3. We add the square of the number by the amount by which we decreased and increased 41 (1,680 + 1^2 = 1,681).

The key rule here is to turn the number you are looking for into a couple of other numbers, which are much easier to multiply. For example, for the number 41 these are the numbers 42 and 40, for the number 77 - 84 and 70. That is, we subtract and add the same number.

Instantly square a number ending in 5

With squares of numbers ending in 5, there is no need to strain at all. All you have to do is multiply the first digit by the number that is one higher and add 25 to the end of the number.

Example: 75^2

Division by a single digit number

Mental division is a fairly useful skill. Think about how often we divide numbers every day. For example, a bill at a restaurant.

Example: 675: 8

1. Let's find approximate answers by multiplying 8 by convenient numbers that give extreme results (8 × 80 = 640, 8 × 90 = 720). Our answer is more than 80.
2. Subtract 640 from 675. Having received the number 35, you need to divide it by 8 and get 4 with a remainder of 3.
3. Our final answer is 84.3.

We do not get the most accurate answer (the correct answer is 84.375), but you will agree that even such an answer will be more than enough.

Easy to get 15%

To quickly find out 15% of any number, you first need to count 10% of it (moving the decimal place one place to the left), then divide the resulting number by 2 and add it to 10%.

Example: 15% of 650

1. We find 10% - 65.
2. We find half of 65 - this is 32.5.
3. Add 32.5 to 65 and get 97.5.

Trivial trick

We've probably all come across this trick:

Think of any number. Multiply it by 2. Add 12. Divide the sum by 2. Subtract the original number from it.

You got 6, right? No matter what you wish for, you will still get a 6. Here's why:

1. 2x (double the number).
2. 2x + 12 (add 12).
3. (2x + 12) : 2 = x + 6 (divide by 2).
4. x + 6 − x (subtract the original number).

This trick is based on elementary rules algebra. Therefore, if you ever hear that someone is riddled with it, put on your most arrogant grin, make a contemptuous look and tell everyone the solution. 🙂

The magic of the number 1089

This trick has been around for centuries.

Write down any three-digit number whose digits are in decreasing order (for example, 765 or 974). Now write it to reverse order and subtract it from the original number. Add the same answer to the answer you receive, only in reverse order.
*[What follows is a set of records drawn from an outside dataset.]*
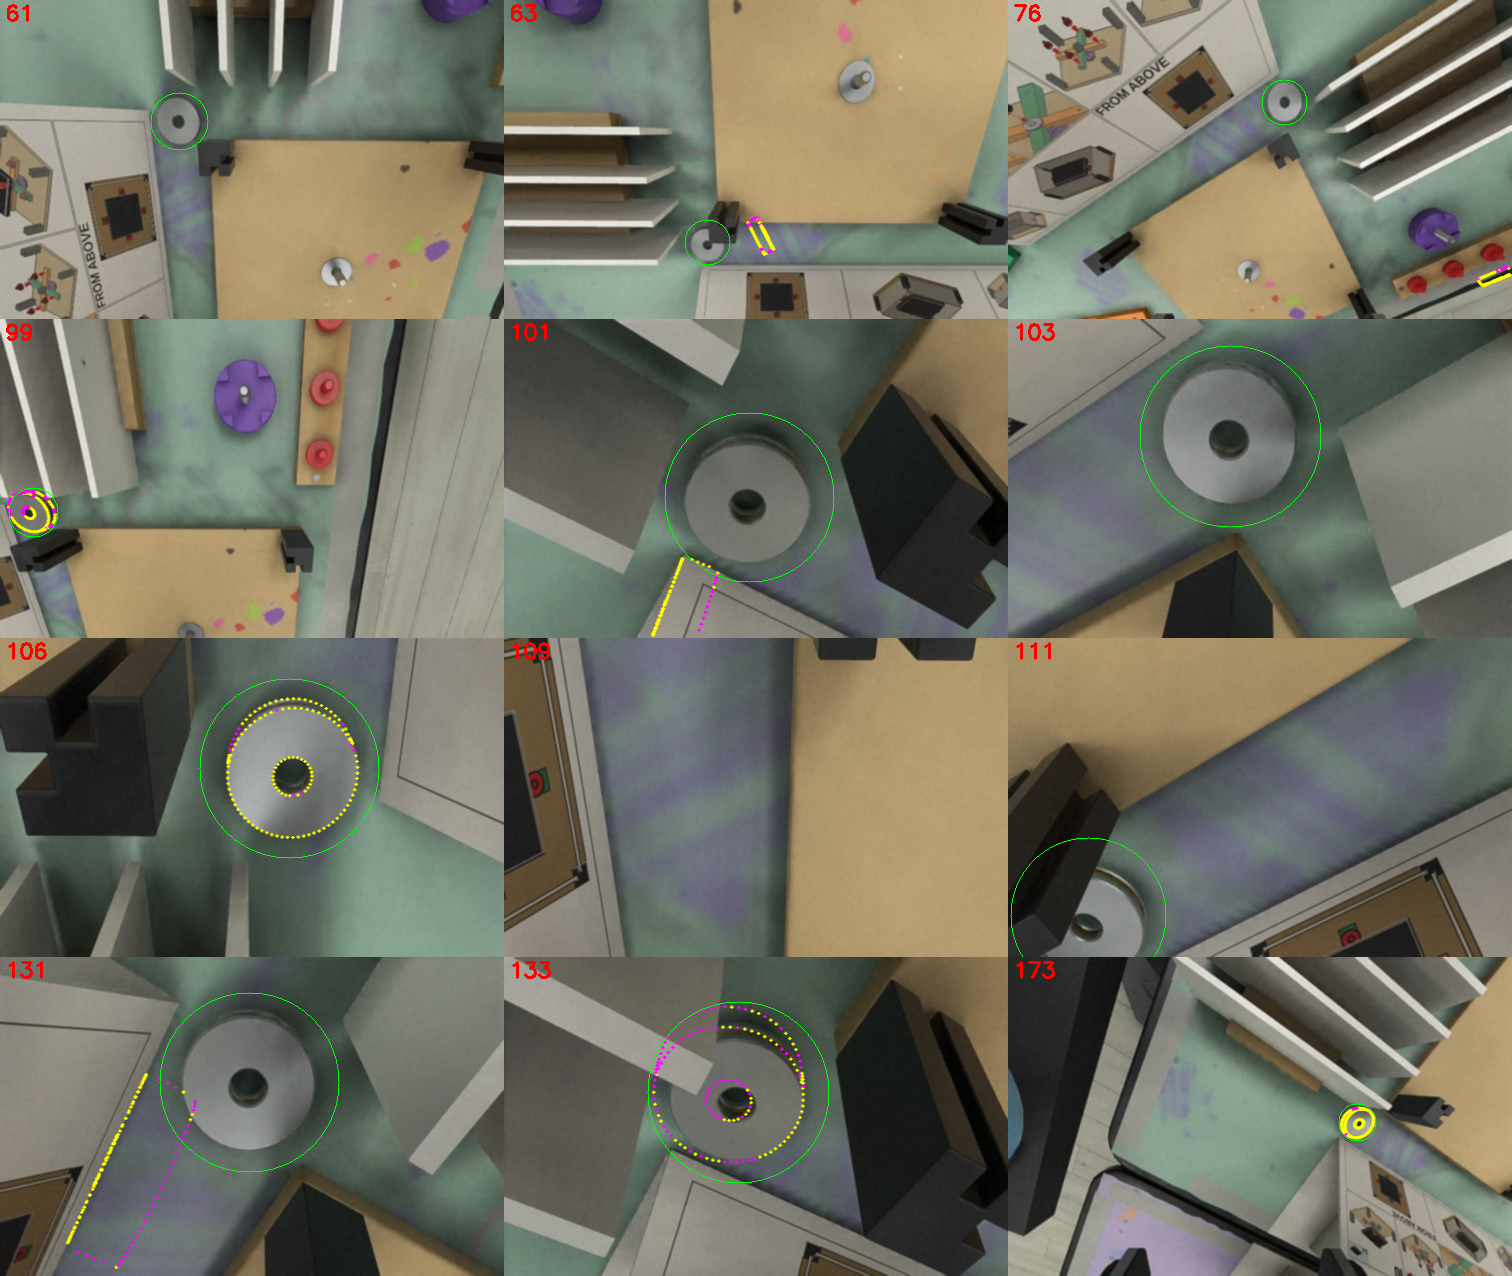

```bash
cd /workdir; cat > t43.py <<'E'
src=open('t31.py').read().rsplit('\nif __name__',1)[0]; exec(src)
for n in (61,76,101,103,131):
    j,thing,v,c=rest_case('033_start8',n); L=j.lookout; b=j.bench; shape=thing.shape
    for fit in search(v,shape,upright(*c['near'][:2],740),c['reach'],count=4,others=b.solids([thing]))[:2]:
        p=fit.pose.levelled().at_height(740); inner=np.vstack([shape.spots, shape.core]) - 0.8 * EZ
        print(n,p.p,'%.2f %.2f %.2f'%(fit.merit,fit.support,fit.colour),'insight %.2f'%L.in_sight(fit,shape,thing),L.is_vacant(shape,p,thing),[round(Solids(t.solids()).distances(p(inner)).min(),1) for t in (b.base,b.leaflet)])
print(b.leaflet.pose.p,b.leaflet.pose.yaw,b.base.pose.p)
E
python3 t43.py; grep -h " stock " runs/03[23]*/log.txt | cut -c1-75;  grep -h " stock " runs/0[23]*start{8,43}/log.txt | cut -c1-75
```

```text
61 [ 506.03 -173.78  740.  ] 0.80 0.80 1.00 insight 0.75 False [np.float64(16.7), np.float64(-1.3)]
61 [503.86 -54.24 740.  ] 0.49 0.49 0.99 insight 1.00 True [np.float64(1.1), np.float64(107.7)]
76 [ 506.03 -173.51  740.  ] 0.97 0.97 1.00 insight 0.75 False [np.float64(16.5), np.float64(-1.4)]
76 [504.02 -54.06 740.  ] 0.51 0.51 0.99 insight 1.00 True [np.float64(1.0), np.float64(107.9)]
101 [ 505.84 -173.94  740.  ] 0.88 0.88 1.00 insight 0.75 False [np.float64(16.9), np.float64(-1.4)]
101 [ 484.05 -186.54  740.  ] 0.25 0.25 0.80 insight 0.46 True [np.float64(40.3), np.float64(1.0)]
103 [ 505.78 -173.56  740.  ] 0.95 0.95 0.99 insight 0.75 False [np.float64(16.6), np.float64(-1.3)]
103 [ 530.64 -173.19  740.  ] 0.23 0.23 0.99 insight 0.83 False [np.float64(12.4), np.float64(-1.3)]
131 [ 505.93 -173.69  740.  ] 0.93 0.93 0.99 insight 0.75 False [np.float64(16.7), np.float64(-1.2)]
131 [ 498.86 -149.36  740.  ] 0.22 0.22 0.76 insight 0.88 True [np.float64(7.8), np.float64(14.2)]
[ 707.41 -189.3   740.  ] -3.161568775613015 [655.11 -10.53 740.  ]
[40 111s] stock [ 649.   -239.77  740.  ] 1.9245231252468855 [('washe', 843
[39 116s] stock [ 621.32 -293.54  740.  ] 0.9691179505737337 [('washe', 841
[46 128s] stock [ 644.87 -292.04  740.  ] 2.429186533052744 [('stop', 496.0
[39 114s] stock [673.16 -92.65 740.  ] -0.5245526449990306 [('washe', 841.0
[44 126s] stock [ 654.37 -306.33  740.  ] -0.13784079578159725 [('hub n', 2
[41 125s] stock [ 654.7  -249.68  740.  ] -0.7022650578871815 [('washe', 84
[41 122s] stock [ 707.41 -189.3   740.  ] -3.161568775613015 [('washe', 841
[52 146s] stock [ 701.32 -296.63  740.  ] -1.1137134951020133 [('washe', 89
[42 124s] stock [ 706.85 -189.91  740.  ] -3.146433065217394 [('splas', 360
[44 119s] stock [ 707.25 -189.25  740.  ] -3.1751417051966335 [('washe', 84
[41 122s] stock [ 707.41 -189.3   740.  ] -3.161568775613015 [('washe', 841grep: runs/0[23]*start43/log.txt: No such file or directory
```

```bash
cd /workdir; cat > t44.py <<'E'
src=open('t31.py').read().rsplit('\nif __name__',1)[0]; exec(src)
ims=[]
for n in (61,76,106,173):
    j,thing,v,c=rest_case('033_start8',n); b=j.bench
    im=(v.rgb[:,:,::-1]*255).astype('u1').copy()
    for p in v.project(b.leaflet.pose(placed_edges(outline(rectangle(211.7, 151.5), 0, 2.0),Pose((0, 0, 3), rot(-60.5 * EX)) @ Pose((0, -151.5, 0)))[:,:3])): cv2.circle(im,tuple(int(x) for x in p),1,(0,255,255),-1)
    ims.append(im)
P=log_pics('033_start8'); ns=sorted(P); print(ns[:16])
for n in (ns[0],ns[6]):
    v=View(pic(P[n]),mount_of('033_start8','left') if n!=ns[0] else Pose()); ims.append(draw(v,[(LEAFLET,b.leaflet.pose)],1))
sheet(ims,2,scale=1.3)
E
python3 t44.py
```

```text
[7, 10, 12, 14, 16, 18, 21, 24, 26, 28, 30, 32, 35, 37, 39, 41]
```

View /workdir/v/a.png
Whatever number you choose, the result will be 1,089.

Quick cube roots

Once you remember these values, find cube root from any number it will be elementary simple.

Example: cube root of 19,683

1. We take the value of thousands (19) and look between which numbers it is located (8 and 27). Accordingly, the first digit in the answer will be 2, and the answer lies in the range of 20+.
2. Each digit from 0 to 9 appears once in the table as the last digit of the cube.
3. Since the last digit in the problem is 3 (19,683), this corresponds to 343 = 7^3. Therefore, the last digit of the answer is 7.
4. The answer is 27.

Note: the trick only works when the original number is the cube of an integer.

Rule 70

To find the number of years it takes for your money to double, you divide 70 by the annual interest rate.
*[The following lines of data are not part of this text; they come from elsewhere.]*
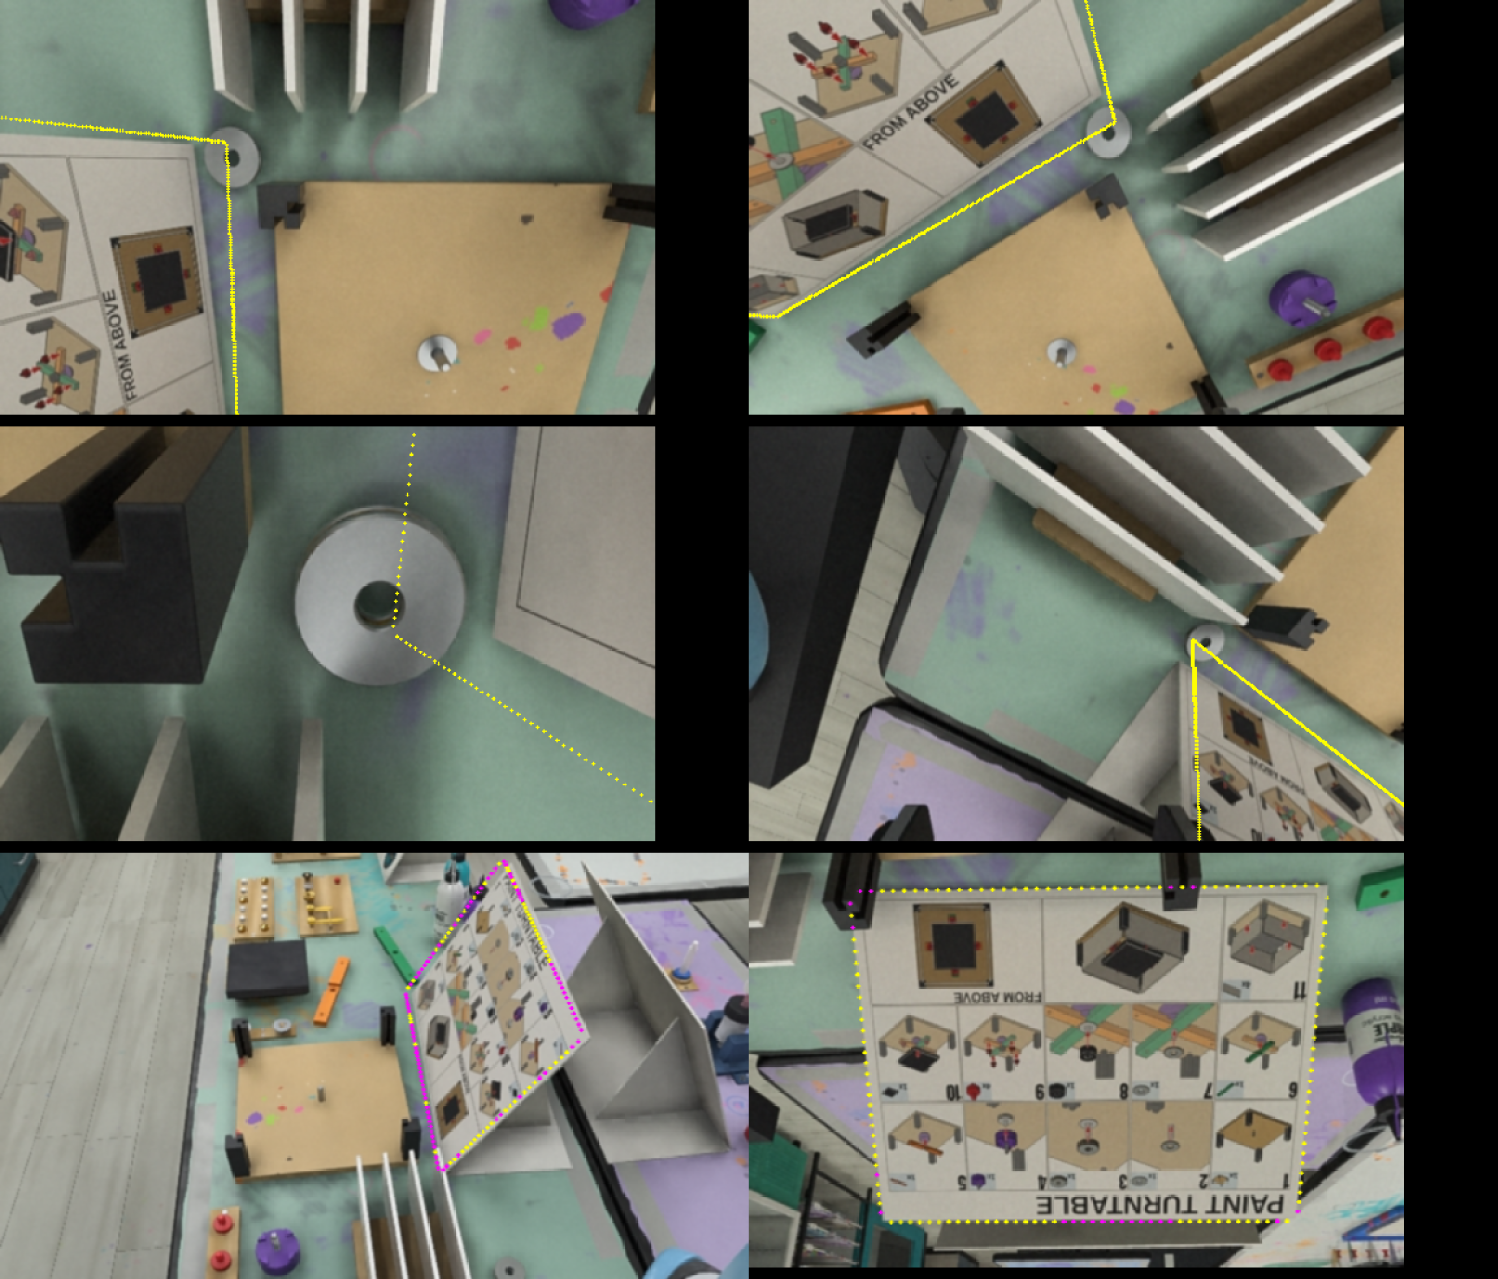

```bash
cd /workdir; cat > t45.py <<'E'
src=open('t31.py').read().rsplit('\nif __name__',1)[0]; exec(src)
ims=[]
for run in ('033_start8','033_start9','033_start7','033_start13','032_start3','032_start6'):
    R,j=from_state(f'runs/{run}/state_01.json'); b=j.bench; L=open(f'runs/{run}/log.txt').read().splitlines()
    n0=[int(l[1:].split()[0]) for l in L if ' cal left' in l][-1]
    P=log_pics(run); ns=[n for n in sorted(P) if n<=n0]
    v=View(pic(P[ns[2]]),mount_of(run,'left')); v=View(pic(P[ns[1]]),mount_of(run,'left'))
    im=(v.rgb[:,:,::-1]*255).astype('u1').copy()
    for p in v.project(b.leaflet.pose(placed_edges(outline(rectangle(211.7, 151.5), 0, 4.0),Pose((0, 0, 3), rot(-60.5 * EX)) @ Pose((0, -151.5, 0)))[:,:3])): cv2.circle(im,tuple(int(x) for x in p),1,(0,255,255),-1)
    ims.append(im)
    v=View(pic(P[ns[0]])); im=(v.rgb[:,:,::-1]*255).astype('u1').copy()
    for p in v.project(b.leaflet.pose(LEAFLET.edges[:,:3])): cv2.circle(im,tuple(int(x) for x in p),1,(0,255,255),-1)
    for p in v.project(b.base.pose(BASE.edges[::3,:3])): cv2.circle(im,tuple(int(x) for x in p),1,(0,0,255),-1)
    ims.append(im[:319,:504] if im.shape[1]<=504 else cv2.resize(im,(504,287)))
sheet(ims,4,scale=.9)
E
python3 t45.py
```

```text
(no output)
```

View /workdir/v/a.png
Example: the number of years it takes for money to double at an annual interest rate of 20%.

70:20 = 3.5 years

Rule 110

To find the number of years it takes to triple your money, you divide 110 by the annual interest rate.

Example: The number of years it takes to triple the money at an annual interest rate of 12%.

110: 12 = 9 years

Mathematics is a magical science. Even if such simple tricks surprise, what other tricks can you come up with?